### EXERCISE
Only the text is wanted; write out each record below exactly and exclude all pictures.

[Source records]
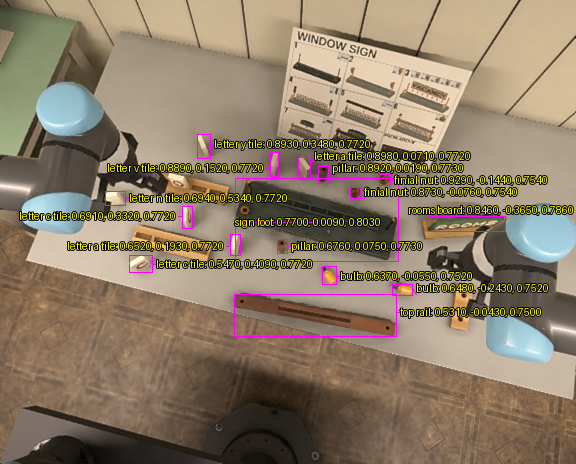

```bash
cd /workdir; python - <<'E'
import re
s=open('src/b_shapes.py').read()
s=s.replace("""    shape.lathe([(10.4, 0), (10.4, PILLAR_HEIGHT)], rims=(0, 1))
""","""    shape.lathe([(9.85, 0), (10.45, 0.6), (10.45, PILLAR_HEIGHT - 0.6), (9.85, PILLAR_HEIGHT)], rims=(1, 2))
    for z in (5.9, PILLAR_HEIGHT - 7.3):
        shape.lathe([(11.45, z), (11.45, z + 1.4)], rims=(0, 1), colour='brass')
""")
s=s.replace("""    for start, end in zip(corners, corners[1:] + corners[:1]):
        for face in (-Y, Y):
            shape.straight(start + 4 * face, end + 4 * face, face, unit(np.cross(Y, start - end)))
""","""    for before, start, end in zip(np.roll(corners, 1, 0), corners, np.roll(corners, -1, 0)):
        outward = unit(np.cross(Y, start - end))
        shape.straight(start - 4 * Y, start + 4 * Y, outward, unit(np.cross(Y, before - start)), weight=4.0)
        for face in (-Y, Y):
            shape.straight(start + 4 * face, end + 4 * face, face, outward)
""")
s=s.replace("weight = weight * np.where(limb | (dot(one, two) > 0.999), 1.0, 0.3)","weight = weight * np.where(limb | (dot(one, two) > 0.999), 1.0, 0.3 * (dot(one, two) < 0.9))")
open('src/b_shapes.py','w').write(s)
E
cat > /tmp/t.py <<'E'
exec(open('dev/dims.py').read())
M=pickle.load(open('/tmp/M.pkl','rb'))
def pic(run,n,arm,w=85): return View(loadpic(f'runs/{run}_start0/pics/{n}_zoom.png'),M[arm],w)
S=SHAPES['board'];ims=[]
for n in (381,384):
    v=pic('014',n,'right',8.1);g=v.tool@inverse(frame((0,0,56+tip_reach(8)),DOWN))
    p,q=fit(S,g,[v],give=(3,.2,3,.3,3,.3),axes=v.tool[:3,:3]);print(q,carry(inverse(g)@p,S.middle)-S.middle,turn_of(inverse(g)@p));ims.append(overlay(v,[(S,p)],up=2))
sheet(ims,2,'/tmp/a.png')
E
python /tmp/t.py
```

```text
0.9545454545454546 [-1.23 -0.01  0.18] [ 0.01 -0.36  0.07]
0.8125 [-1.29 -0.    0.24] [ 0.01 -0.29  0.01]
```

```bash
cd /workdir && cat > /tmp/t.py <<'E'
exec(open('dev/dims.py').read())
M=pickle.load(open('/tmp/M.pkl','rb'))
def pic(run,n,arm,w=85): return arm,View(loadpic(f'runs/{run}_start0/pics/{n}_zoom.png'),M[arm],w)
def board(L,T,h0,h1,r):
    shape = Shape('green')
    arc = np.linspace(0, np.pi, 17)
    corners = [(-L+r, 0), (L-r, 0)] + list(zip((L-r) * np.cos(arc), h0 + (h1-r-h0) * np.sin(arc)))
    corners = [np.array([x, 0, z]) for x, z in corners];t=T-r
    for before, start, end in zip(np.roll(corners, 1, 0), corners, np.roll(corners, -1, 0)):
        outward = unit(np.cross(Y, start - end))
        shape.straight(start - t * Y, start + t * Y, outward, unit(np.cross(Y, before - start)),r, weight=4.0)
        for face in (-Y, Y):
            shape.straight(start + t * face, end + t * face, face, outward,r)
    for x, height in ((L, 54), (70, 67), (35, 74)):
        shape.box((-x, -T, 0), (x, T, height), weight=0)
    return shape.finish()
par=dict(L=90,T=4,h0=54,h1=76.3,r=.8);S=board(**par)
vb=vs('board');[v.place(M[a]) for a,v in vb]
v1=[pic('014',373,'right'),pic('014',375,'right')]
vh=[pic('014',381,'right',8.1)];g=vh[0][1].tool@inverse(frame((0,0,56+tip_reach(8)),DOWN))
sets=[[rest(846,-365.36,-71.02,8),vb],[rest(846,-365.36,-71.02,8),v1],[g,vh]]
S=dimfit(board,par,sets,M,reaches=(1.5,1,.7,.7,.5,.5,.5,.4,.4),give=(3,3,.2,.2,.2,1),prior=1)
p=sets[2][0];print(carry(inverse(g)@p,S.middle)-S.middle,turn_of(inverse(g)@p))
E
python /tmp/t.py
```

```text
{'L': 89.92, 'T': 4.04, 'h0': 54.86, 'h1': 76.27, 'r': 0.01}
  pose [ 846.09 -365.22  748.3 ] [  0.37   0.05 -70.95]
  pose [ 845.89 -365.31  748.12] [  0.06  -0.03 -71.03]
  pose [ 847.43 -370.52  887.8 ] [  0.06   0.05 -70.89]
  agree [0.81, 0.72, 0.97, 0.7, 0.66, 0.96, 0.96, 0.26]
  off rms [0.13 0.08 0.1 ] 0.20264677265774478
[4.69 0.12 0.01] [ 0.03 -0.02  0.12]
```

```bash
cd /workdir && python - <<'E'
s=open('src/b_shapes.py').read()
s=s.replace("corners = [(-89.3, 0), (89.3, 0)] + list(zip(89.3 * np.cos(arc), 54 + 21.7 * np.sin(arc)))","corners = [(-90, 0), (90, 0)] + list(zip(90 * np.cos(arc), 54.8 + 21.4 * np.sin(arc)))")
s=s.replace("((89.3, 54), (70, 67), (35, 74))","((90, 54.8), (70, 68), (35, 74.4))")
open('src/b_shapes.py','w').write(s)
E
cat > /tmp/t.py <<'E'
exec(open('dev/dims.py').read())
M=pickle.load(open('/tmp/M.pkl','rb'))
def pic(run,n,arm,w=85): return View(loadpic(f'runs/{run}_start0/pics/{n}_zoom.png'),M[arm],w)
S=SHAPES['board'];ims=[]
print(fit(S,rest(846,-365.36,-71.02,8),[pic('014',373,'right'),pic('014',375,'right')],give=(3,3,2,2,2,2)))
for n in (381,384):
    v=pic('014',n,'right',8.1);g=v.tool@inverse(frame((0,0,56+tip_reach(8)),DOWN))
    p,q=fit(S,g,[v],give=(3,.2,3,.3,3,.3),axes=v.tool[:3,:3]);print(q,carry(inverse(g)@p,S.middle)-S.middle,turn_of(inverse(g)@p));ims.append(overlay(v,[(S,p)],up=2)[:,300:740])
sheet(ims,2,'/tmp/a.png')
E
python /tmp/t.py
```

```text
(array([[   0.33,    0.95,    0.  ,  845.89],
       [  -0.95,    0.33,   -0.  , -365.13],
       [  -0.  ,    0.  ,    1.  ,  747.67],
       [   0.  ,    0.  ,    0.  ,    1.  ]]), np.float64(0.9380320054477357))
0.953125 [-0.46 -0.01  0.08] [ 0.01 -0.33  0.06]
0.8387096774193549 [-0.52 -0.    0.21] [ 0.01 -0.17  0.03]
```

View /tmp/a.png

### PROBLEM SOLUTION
```bash
cd /workdir; python - <<'E'
import re
s=open('src/b_shapes.py').read()
s=s.replace("""    shape.lathe([(10.4, 0), (10.4, PILLAR_HEIGHT)], rims=(0, 1))
""","""    shape.lathe([(9.85, 0), (10.45, 0.6), (10.45, PILLAR_HEIGHT - 0.6), (9.85, PILLAR_HEIGHT)], rims=(1, 2))
    for z in (5.9, PILLAR_HEIGHT - 7.3):
        shape.lathe([(11.45, z), (11.45, z + 1.4)], rims=(0, 1), colour='brass')
""")
s=s.replace("""    for start, end in zip(corners, corners[1:] + corners[:1]):
        for face in (-Y, Y):
            shape.straight(start + 4 * face, end + 4 * face, face, unit(np.cross(Y, start - end)))
""","""    for before, start, end in zip(np.roll(corners, 1, 0), corners, np.roll(corners, -1, 0)):
        outward = unit(np.cross(Y, start - end))
        shape.straight(start - 4 * Y, start + 4 * Y, outward, unit(np.cross(Y, before - start)), weight=4.0)
        for face in (-Y, Y):
            shape.straight(start + 4 * face, end + 4 * face, face, outward)
""")
s=s.replace("weight = weight * np.where(limb | (dot(one, two) > 0.999), 1.0, 0.3)","weight = weight * np.where(limb | (dot(one, two) > 0.999), 1.0, 0.3 * (dot(one, two) < 0.9))")
open('src/b_shapes.py','w').write(s)
E
cat > /tmp/t.py <<'E'
exec(open('dev/dims.py').read())
M=pickle.load(open('/tmp/M.pkl','rb'))
def pic(run,n,arm,w=85): return View(loadpic(f'runs/{run}_start0/pics/{n}_zoom.png'),M[arm],w)
S=SHAPES['board'];ims=[]
for n in (381,384):
    v=pic('014',n,'right',8.1);g=v.tool@inverse(frame((0,0,56+tip_reach(8)),DOWN))
    p,q=fit(S,g,[v],give=(3,.2,3,.3,3,.3),axes=v.tool[:3,:3]);print(q,carry(inverse(g)@p,S.middle)-S.middle,turn_of(inverse(g)@p));ims.append(overlay(v,[(S,p)],up=2))
sheet(ims,2,'/tmp/a.png')
E
python /tmp/t.py
```

```text
0.9545454545454546 [-1.23 -0.01  0.18] [ 0.01 -0.36  0.07]
0.8125 [-1.29 -0.    0.24] [ 0.01 -0.29  0.01]
```

```bash
cd /workdir && cat > /tmp/t.py <<'E'
exec(open('dev/dims.py').read())
M=pickle.load(open('/tmp/M.pkl','rb'))
def pic(run,n,arm,w=85): return arm,View(loadpic(f'runs/{run}_start0/pics/{n}_zoom.png'),M[arm],w)
def board(L,T,h0,h1,r):
    shape = Shape('green')
    arc = np.linspace(0, np.pi, 17)
    corners = [(-L+r, 0), (L-r, 0)] + list(zip((L-r) * np.cos(arc), h0 + (h1-r-h0) * np.sin(arc)))
    corners = [np.array([x, 0, z]) for x, z in corners];t=T-r
    for before, start, end in zip(np.roll(corners, 1, 0), corners, np.roll(corners, -1, 0)):
        outward = unit(np.cross(Y, start - end))
        shape.straight(start - t * Y, start + t * Y, outward, unit(np.cross(Y, before - start)),r, weight=4.0)
        for face in (-Y, Y):
            shape.straight(start + t * face, end + t * face, face, outward,r)
    for x, height in ((L, 54), (70, 67), (35, 74)):
        shape.box((-x, -T, 0), (x, T, height), weight=0)
    return shape.finish()
par=dict(L=90,T=4,h0=54,h1=76.3,r=.8);S=board(**par)
vb=vs('board');[v.place(M[a]) for a,v in vb]
v1=[pic('014',373,'right'),pic('014',375,'right')]
vh=[pic('014',381,'right',8.1)];g=vh[0][1].tool@inverse(frame((0,0,56+tip_reach(8)),DOWN))
sets=[[rest(846,-365.36,-71.02,8),vb],[rest(846,-365.36,-71.02,8),v1],[g,vh]]
S=dimfit(board,par,sets,M,reaches=(1.5,1,.7,.7,.5,.5,.5,.4,.4),give=(3,3,.2,.2,.2,1),prior=1)
p=sets[2][0];print(carry(inverse(g)@p,S.middle)-S.middle,turn_of(inverse(g)@p))
E
python /tmp/t.py
```

```text
{'L': 89.92, 'T': 4.04, 'h0': 54.86, 'h1': 76.27, 'r': 0.01}
  pose [ 846.09 -365.22  748.3 ] [  0.37   0.05 -70.95]
  pose [ 845.89 -365.31  748.12] [  0.06  -0.03 -71.03]
  pose [ 847.43 -370.52  887.8 ] [  0.06   0.05 -70.89]
  agree [0.81, 0.72, 0.97, 0.7, 0.66, 0.96, 0.96, 0.26]
  off rms [0.13 0.08 0.1 ] 0.20264677265774478
[4.69 0.12 0.01] [ 0.03 -0.02  0.12]
```

```bash
cd /workdir && python - <<'E'
s=open('src/b_shapes.py').read()
s=s.replace("corners = [(-89.3, 0), (89.3, 0)] + list(zip(89.3 * np.cos(arc), 54 + 21.7 * np.sin(arc)))","corners = [(-90, 0), (90, 0)] + list(zip(90 * np.cos(arc), 54.8 + 21.4 * np.sin(arc)))")
s=s.replace("((89.3, 54), (70, 67), (35, 74))","((90, 54.8), (70, 68), (35, 74.4))")
open('src/b_shapes.py','w').write(s)
E
cat > /tmp/t.py <<'E'
exec(open('dev/dims.py').read())
M=pickle.load(open('/tmp/M.pkl','rb'))
def pic(run,n,arm,w=85): return View(loadpic(f'runs/{run}_start0/pics/{n}_zoom.png'),M[arm],w)
S=SHAPES['board'];ims=[]
print(fit(S,rest(846,-365.36,-71.02,8),[pic('014',373,'right'),pic('014',375,'right')],give=(3,3,2,2,2,2)))
for n in (381,384):
    v=pic('014',n,'right',8.1);g=v.tool@inverse(frame((0,0,56+tip_reach(8)),DOWN))
    p,q=fit(S,g,[v],give=(3,.2,3,.3,3,.3),axes=v.tool[:3,:3]);print(q,carry(inverse(g)@p,S.middle)-S.middle,turn_of(inverse(g)@p));ims.append(overlay(v,[(S,p)],up=2)[:,300:740])
sheet(ims,2,'/tmp/a.png')
E
python /tmp/t.py
```

```text
(array([[   0.33,    0.95,    0.  ,  845.89],
       [  -0.95,    0.33,   -0.  , -365.13],
       [  -0.  ,    0.  ,    1.  ,  747.67],
       [   0.  ,    0.  ,    0.  ,    1.  ]]), np.float64(0.9380320054477357))
0.953125 [-0.46 -0.01  0.08] [ 0.01 -0.33  0.06]
0.8387096774193549 [-0.52 -0.    0.21] [ 0.01 -0.17  0.03]
```

View /tmp/a.png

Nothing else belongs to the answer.